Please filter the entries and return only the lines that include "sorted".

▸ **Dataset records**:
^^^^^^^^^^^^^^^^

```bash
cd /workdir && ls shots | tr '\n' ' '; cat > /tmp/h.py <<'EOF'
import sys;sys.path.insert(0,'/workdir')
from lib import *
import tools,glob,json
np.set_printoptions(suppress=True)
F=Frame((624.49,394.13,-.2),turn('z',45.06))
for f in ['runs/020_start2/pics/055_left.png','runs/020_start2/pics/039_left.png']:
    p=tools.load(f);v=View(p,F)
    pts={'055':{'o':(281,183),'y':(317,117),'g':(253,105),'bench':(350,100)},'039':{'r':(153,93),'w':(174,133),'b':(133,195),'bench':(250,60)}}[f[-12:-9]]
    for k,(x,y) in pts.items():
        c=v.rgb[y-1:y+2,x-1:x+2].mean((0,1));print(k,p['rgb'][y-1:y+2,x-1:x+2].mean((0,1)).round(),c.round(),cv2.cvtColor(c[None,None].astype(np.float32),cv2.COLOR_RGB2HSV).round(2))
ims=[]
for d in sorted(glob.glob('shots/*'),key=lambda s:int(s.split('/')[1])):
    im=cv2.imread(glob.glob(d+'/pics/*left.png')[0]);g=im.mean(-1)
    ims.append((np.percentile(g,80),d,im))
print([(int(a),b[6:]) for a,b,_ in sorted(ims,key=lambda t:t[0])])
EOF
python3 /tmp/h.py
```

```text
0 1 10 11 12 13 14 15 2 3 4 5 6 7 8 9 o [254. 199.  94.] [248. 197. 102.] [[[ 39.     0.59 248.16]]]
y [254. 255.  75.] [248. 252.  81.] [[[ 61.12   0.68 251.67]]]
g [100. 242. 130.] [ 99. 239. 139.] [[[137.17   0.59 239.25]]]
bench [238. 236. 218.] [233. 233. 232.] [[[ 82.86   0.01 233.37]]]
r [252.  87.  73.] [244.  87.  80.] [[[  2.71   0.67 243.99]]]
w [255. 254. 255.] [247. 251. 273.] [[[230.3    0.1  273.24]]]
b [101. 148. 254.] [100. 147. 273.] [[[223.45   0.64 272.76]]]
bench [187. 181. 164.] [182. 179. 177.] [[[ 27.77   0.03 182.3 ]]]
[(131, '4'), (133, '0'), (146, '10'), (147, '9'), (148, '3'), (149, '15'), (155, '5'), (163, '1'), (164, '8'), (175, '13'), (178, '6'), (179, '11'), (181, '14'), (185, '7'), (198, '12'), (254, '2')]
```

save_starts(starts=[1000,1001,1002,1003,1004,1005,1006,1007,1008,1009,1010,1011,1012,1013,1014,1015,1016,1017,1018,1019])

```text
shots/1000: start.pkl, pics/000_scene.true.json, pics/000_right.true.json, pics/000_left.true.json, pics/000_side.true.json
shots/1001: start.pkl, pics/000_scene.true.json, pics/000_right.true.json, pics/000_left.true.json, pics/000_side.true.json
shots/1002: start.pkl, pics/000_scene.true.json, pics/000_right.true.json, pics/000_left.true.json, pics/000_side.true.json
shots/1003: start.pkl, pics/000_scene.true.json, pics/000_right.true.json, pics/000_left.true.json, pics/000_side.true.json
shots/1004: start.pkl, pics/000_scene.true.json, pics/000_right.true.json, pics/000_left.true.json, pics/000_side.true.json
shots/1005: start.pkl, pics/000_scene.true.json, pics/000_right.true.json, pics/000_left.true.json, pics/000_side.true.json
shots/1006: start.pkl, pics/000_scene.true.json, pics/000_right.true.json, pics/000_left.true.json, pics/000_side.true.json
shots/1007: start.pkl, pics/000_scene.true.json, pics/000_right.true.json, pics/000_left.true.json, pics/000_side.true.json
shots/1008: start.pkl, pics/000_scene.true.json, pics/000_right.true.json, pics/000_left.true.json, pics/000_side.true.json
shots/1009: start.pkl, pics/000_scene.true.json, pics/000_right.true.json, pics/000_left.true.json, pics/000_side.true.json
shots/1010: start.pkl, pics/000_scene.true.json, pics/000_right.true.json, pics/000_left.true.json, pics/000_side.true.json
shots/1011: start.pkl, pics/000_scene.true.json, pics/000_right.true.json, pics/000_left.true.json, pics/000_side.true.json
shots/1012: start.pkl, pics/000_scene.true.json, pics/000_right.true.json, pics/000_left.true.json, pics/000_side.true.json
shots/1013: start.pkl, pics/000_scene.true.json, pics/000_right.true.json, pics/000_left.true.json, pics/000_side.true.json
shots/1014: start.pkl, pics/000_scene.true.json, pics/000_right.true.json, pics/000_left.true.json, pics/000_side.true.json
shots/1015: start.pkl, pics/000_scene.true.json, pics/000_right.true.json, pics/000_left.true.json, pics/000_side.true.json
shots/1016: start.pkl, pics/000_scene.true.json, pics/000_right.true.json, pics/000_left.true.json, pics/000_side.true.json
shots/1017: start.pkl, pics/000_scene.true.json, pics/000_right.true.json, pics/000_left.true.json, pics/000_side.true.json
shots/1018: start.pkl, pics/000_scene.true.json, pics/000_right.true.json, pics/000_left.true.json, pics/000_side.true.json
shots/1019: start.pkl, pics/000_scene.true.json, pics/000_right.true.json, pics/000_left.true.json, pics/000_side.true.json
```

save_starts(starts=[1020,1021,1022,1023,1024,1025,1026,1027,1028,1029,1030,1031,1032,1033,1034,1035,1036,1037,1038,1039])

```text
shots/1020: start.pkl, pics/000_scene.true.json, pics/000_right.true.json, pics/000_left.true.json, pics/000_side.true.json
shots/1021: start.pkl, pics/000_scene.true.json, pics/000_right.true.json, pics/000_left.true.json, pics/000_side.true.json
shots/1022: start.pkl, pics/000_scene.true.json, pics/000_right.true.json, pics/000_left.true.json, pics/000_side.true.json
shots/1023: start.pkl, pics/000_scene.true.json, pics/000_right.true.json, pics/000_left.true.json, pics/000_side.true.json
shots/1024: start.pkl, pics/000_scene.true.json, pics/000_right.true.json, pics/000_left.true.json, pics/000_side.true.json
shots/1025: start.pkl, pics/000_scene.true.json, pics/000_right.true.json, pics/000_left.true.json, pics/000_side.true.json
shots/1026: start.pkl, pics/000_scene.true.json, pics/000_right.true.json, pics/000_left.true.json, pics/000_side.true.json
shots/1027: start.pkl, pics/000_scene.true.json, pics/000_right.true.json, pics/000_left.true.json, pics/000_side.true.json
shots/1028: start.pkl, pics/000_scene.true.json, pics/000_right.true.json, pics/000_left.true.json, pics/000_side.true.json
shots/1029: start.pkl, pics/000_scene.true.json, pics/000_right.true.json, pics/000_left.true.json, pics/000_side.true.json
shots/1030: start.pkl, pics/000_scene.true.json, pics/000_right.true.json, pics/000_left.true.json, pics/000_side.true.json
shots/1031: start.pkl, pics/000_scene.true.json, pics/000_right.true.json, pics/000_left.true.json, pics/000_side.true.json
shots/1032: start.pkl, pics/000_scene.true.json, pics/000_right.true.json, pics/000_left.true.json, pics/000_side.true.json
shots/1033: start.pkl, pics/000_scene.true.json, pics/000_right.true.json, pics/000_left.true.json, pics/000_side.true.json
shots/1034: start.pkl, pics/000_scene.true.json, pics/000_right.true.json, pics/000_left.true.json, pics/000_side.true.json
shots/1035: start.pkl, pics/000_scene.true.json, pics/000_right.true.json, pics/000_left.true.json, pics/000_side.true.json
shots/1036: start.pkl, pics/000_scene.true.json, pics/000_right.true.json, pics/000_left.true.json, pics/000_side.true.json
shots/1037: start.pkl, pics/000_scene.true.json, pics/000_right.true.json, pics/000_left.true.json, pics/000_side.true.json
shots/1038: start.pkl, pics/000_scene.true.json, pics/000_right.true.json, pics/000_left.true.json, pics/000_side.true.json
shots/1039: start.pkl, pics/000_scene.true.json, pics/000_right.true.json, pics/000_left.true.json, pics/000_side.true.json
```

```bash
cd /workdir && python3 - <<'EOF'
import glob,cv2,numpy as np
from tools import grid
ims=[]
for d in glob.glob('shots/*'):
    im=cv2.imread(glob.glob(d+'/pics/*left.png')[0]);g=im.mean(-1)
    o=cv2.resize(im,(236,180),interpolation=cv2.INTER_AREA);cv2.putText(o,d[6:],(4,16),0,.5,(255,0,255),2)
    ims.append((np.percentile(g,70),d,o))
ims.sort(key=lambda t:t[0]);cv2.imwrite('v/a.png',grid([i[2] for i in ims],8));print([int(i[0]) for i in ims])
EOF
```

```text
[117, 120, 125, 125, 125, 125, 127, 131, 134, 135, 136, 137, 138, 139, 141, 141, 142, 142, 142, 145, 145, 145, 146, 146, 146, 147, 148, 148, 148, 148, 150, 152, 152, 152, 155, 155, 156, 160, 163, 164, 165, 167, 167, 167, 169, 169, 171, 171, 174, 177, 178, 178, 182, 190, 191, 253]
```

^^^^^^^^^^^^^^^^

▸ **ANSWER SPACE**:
for d in sorted(glob.glob('shots/*'),key=lambda s:int(s.split('/')[1])):
print([(int(a),b[6:]) for a,b,_ in sorted(ims,key=lambda t:t[0])])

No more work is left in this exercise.